Nesse sentido, não surpreendeu pois que os resultados do c2 (c2 = .13, p < .001), associados aos do Λ de Wilks (Λ = .883), tenham evidenciado a existência de uma função discriminante significativa; isto é, que tenham sido identificadas diferenças estatisticamente significativas entre os dois grupos a partir da análise dos seus valores no vector das médias de todas as variáveis.

Para proceder à interpretação da função discriminante identificada foi necessário atender aos valores dos seus coeficientes discriminantes estandardizados e dos seus coeficientes estruturais. Enquanto os coeficientes discriminantes estandardizados evidenciam os índices de contribuição relativa de cada uma das variáveis na função discriminante, os coeficientes estruturais, ao representarem as correlações entre cada uma das variáveis e o vector do compósito dos scores, constituem-se como úteis para indicar a magnitude relativa de cada uma delas na função ou dimensão e, nessa medida, para determinar a natureza da função ou dimensão na qual os grupos foram discriminados (ver Quadro 2).

 

 

Assim sendo, foi possível verificar que as variáveis que contribuíram significativamente para a função discriminante identificada - de acordo com as sugestões de Pedhazur (1982), foi definido o valor mínimo de .30 para considerar uma variável como significativa - foram, respectivamente, o prazer/ interesse da motivação intrínseca, a regulação identificada e a motivação intrínseca do índice de autonomia, a competência da motivação intrínseca, a regulação introjectada do índice de autonomia, o esforço/ importância da motivação intrínseca, a crença que a competência é geral, e a competência desportiva.

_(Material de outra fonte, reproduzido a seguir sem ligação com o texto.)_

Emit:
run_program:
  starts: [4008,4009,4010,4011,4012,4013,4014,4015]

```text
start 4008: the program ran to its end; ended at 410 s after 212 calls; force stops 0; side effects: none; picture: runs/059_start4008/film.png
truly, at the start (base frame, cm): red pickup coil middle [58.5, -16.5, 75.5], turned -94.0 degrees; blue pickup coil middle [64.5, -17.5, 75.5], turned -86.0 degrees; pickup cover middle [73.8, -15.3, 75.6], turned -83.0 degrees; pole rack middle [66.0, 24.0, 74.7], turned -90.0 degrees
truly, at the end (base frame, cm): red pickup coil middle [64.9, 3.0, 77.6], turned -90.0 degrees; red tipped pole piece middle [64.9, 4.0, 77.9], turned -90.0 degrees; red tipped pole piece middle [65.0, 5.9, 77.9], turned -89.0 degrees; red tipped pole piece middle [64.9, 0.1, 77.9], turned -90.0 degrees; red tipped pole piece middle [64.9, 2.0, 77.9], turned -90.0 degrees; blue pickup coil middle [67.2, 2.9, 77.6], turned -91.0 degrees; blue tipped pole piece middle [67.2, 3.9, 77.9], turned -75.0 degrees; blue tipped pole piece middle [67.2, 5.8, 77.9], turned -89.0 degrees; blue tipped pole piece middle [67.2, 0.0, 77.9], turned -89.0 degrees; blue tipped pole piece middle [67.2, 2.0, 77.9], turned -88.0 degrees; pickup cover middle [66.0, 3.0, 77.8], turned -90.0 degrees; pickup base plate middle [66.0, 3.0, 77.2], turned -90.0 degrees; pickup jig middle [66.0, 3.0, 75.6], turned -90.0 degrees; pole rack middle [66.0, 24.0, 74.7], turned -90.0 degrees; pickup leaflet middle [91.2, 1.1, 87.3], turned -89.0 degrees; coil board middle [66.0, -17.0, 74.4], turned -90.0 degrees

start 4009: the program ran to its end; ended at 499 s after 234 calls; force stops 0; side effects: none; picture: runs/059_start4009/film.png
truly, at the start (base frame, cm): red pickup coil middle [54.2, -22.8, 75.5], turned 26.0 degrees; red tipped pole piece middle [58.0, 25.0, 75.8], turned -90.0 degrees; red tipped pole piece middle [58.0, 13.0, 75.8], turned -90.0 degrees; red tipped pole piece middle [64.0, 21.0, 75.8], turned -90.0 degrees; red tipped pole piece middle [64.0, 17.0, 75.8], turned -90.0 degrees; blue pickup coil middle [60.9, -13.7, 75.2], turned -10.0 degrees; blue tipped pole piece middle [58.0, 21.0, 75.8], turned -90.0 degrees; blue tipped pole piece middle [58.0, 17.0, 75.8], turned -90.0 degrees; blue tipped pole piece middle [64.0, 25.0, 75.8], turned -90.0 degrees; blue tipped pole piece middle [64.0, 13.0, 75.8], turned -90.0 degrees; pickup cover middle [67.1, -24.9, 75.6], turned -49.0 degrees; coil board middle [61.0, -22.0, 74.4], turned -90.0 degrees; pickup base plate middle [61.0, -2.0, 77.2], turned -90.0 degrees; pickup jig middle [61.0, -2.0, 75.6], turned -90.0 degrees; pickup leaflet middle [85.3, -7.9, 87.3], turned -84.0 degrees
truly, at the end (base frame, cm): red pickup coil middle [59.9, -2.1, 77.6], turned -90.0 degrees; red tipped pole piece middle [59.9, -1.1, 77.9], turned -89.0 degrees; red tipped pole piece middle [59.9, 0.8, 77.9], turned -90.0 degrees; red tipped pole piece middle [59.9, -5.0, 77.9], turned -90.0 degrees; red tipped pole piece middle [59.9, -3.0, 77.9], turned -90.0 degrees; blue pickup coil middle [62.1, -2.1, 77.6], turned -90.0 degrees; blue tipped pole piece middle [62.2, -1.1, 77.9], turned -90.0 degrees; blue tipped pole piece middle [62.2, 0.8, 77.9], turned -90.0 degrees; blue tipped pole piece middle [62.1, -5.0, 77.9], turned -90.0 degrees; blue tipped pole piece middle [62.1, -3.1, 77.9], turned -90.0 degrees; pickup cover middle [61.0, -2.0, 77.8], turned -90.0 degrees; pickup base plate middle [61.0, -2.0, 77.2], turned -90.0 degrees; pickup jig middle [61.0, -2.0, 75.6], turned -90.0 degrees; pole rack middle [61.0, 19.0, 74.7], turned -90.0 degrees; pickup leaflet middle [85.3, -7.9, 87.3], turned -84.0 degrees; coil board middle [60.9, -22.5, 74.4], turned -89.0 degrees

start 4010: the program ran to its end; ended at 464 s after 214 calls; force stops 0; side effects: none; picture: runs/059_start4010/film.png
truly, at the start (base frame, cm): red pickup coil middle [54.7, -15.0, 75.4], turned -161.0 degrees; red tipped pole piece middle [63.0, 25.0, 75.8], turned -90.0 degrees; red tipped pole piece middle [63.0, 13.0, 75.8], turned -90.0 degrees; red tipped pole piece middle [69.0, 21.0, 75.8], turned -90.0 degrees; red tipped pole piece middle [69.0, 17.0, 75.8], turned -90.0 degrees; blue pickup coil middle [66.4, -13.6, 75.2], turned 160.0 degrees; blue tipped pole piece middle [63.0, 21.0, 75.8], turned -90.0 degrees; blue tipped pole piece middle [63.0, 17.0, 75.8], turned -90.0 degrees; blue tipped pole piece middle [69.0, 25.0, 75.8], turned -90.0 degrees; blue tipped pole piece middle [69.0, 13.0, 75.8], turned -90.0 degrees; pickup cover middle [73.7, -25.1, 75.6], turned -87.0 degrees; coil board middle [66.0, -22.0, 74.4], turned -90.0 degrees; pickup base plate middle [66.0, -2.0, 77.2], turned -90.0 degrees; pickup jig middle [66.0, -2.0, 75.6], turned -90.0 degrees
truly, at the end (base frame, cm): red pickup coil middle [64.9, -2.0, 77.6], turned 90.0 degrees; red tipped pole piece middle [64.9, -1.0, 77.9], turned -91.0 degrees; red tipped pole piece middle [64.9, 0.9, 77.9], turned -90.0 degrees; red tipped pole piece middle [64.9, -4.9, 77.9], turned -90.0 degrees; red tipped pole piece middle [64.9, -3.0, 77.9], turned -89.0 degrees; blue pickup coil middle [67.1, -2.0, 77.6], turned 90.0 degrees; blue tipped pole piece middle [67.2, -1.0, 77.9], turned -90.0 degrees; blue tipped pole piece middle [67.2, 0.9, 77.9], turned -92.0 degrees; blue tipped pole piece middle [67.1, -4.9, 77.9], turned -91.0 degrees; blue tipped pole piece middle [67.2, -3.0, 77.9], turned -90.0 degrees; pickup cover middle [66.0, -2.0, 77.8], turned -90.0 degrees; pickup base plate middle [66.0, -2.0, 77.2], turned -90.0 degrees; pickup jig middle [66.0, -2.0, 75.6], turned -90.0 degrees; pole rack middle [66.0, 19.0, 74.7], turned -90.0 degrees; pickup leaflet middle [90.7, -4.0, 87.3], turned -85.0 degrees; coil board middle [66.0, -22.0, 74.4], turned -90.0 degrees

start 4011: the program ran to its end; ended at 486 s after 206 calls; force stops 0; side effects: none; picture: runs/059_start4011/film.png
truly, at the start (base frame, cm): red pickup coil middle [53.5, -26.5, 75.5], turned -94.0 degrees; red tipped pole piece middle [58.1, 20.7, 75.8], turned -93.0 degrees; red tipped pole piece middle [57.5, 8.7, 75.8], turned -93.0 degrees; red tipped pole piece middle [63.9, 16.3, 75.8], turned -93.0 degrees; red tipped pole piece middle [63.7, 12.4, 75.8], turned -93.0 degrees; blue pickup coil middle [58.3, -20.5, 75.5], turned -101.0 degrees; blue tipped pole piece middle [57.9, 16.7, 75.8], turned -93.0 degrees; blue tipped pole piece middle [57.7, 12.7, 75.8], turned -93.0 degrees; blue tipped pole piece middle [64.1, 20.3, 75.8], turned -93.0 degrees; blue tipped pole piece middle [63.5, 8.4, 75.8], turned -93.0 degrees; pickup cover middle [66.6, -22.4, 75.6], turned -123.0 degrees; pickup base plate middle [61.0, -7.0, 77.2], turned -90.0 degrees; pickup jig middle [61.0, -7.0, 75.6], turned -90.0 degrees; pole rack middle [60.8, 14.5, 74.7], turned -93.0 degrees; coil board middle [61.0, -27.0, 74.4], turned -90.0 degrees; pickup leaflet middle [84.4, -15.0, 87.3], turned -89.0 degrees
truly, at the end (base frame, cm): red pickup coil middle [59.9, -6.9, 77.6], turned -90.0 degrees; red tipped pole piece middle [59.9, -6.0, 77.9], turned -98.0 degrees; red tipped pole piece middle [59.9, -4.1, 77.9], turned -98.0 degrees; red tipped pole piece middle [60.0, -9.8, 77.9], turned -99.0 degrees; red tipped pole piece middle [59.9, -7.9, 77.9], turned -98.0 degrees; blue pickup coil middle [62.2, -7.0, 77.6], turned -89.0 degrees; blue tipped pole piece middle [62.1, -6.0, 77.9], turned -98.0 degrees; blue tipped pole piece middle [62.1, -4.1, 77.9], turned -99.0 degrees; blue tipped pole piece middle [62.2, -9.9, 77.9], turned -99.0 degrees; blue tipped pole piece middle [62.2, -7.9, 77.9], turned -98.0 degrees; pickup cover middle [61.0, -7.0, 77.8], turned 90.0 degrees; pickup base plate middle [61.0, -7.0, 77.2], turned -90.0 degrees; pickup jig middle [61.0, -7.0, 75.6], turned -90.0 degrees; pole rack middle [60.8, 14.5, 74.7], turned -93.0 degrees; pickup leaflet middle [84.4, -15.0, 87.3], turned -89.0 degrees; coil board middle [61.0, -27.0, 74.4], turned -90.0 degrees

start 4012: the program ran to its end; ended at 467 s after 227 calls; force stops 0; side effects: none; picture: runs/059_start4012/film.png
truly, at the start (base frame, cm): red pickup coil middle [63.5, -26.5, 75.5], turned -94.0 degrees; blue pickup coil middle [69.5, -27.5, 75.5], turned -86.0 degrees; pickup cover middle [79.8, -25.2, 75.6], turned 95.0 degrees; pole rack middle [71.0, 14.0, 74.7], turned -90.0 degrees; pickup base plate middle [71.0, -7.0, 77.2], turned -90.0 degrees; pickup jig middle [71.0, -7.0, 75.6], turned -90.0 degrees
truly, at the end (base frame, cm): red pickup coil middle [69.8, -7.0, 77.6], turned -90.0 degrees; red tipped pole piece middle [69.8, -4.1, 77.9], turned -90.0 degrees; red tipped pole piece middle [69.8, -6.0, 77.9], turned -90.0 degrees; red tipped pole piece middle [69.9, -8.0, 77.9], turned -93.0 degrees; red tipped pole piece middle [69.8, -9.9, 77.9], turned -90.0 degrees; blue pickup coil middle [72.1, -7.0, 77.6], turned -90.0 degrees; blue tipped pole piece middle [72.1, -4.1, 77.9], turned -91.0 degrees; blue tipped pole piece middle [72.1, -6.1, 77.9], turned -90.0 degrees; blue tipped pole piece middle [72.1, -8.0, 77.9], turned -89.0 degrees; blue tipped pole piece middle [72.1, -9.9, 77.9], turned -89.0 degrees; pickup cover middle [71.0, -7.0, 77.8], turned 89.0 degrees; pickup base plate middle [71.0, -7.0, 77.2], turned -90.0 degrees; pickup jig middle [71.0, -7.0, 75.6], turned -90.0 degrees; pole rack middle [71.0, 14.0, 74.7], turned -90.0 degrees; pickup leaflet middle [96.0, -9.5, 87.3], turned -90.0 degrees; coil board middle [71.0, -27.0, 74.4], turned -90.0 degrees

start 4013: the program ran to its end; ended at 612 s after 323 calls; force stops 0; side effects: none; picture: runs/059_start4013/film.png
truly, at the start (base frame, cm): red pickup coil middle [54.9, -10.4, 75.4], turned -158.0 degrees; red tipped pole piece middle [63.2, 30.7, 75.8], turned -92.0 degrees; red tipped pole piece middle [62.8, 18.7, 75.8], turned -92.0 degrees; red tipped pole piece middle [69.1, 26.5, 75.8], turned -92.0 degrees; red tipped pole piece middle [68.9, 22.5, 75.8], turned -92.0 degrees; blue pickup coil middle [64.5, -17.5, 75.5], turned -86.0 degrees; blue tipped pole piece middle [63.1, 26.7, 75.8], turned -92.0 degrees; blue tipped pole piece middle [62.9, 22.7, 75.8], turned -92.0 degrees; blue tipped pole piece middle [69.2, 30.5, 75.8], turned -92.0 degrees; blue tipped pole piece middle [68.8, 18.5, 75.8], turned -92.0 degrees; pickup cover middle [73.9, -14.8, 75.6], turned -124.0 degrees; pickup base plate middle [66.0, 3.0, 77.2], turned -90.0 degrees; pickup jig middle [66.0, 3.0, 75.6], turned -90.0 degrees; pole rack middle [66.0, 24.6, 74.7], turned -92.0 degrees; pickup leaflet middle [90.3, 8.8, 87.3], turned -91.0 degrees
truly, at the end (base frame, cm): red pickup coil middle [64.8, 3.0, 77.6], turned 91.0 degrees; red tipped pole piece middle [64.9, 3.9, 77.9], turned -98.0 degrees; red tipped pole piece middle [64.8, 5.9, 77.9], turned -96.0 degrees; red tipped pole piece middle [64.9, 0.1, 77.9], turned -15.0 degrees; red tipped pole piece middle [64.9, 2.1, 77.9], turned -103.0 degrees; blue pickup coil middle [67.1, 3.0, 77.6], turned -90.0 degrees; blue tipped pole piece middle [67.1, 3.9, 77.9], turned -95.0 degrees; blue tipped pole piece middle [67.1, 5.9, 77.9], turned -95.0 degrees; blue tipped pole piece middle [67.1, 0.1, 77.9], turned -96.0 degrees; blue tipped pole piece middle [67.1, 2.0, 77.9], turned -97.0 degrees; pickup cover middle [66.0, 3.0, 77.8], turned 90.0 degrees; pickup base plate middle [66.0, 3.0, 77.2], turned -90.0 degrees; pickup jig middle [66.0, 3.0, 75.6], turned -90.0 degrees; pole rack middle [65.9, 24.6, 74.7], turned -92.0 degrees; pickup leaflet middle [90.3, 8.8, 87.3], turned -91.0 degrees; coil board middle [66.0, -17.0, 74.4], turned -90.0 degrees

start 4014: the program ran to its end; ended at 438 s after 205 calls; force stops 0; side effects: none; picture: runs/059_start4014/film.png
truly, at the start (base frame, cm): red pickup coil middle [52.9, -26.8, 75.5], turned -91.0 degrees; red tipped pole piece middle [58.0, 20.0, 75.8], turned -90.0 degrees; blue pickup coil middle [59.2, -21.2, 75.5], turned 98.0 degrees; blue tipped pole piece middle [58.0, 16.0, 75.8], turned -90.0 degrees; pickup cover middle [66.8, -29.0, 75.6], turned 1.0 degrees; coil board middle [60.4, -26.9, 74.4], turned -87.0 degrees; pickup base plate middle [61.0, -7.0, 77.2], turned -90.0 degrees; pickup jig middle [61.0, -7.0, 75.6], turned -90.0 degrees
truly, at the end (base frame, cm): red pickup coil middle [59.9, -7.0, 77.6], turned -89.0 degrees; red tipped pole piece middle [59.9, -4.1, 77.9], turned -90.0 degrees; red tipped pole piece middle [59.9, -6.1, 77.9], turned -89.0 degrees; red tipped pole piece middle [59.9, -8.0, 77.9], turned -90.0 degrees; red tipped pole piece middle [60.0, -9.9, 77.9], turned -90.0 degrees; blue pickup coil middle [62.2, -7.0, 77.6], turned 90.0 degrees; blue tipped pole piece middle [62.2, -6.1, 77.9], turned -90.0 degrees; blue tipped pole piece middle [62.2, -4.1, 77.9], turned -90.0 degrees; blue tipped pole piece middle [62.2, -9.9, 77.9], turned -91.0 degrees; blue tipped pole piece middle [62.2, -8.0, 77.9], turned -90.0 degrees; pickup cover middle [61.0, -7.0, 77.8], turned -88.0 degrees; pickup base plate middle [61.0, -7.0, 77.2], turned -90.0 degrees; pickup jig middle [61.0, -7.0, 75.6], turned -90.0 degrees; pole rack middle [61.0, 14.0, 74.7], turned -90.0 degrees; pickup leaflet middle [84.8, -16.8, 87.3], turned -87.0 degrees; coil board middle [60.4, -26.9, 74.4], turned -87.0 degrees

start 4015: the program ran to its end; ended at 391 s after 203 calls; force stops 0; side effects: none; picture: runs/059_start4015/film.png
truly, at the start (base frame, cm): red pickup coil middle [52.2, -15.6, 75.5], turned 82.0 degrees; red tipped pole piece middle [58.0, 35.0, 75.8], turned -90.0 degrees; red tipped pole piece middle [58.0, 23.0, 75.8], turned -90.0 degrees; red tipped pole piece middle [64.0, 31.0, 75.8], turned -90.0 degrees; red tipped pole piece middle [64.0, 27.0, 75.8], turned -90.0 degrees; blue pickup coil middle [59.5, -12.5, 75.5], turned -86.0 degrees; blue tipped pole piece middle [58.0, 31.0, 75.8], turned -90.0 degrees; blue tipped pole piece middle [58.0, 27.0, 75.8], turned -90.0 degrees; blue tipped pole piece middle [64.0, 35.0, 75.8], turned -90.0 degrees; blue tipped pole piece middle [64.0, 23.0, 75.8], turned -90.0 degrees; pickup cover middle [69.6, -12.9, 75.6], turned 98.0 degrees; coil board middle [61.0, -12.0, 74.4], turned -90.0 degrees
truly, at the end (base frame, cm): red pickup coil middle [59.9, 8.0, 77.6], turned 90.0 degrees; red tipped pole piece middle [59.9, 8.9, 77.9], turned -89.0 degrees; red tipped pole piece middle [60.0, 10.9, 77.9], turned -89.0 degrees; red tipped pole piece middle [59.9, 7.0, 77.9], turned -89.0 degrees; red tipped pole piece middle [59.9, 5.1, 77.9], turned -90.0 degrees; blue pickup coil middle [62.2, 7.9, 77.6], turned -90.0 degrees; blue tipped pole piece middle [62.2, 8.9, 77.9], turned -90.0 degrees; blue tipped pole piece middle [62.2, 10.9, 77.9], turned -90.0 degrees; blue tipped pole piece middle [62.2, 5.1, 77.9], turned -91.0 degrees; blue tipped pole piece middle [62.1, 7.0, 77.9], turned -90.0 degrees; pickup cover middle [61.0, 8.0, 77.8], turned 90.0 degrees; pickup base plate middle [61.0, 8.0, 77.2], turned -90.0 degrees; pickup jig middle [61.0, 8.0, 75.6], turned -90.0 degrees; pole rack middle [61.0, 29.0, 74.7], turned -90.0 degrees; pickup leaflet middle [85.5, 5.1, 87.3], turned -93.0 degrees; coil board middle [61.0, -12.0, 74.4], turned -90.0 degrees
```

Para determinar se os grupos NTP e TP poderiam ser claramente discriminados por menos variáveis do que as dezoito por nós incluídas na análise decidimos recorrer ao método stepwise da AFD. Os resultados evidenciaram que, efectivamente, apenas quatro delas contribuíram significativamente para maximizar as diferenças entre os dois grupos: prazer/ interesse e competência da motivação intrínseca, a crença de que a competência é específica e a regulação identificada do índice de autonomia (ver Quadro 3).

 

 

A última fase da AFD consiste na interpretação do posicionamento dos grupos e dos sujeitos no espaço discriminante. No que concerne à posição dos grupos, o valor dos seus centróides (NTP = -1.29 e TP = 0.10) permitiu verificar que, consistentemente com os seus valores médios nas diferentes variáveis, a função discriminante identificada se associou de forma mais evidente ao grupo TP. Relativamente à bondade global do ajuste, os resultados revelaram que 76.9% da amostra foi correctamente classificada com base no recurso à função discriminante identificada, porquanto foram classificados correctamente 81.6% dos elementos do grupo NTP e 76.5% do grupo TP (ver Quadro 3).

Em função do sexo

Na tentativa de determinar se as diferenças anteriormente detectadas entre os grupos NTP e TP se evidenciariam do mesmo modo tanto no caso dos rapazes como no das raparigas, considerados individualmente, decidimos realizar em seguida AFD's separadas às suas respostas.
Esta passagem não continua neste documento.